Tourism/trade. From cellphones to tractor parts, the new rules make it easier for U.S. products to reach the island. They also enable “micro-investing” from American sources to Cuban entrepreneurs. The question remains: How much is the Cuban government willing — or able — to take in? Empowering its citizens too quickly with extra cash or access to technology could threaten the government in Havana that has historically relied on tight control over the populace, said Carl Meacham, director of the Americas Program at the Center for Strategic and International Studies. Also, with Cuban hotels already at max capacity in the high season, it’s unclear how many more American travelers they can take on. “This has been happening at warp speed,” Meacham said. “On the American side, you certainly see the willingness to move forward.
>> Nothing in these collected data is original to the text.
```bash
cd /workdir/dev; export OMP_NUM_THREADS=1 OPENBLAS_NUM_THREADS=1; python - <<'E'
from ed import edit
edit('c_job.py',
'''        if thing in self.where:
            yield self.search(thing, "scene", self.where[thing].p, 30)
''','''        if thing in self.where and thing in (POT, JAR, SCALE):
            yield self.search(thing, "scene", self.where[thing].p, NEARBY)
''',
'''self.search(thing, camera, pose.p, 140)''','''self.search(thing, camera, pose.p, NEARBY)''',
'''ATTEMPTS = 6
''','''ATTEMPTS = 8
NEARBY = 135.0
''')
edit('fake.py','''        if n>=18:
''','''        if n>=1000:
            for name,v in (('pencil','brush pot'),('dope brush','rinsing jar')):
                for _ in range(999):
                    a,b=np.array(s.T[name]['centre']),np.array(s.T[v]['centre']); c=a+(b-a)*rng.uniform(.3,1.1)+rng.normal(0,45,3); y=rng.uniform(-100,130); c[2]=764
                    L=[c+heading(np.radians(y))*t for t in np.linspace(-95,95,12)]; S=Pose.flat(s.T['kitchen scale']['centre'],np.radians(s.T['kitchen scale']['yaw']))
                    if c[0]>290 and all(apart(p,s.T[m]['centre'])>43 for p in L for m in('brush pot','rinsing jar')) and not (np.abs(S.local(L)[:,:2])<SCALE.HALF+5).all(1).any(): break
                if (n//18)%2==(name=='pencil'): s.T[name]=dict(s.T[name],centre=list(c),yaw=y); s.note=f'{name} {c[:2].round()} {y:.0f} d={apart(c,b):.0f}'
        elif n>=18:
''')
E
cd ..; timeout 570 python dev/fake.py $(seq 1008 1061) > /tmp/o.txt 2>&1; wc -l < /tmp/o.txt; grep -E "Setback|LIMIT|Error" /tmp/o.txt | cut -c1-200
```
The question is if the Cubans are able to meet us in kind.”

In Cuba, despite receiving little airtime on state-run newscasts, news of the upcoming meetings is spreading among the populace, said Jose Jasán Nieves Cárdenas, an independent journalist living in Havana. Cubans are nervous about possible changes to the Cuban Adjustment Act but are mostly excited about the meetings and potential for improvements to their daily lives, he said.

“It’s returned hope to the people,” Cárdenas said. “They don’t understand all the details of the political process but they feel it’ll bring something positive.”

Reopening of the U.S. Embassy in Havana will close an oft-controversial chapter in U.S.-Cuba relations.

Even though these are touted as cordial, mostly logistical meetings — the first deicing of five decades of frosty relations — the issue of Cuba’s human rights will undoubtedly surface, said Ted Piccone of the Brookings Institution. The Cuban government jailed 8,410 political prisoners through November in 2014, making it one of the worst years in recent memory, according to the Cuban Commission for Human Rights and National Reconciliation, a group on the island that monitors government repression.

Cuban officials released 53 political prisoners as part of the original agreement with the U.S., though two of them were later rearrested. Jacobson and her delegation will likely press for more acquittals. “The release of political prisoners recently is just the beginning of the game,” Piccone said.

Sitting across from Jacobson will likely be Josefina Vidal, a high-ranking career Cuban diplomat and head of the Foreign Ministry’s North American affairs division, said Frank Mora, a former Defense Department official and Director of the Latin American and Caribbean Center at Florida International University.

It will be Jacobson’s job to set the agenda for the renewed relationship between the two countries.

“This is going to set the tone for future meetings,” said Ted Henken, a Baruch College Latino Studies professor and longtime Cuba scholar and author.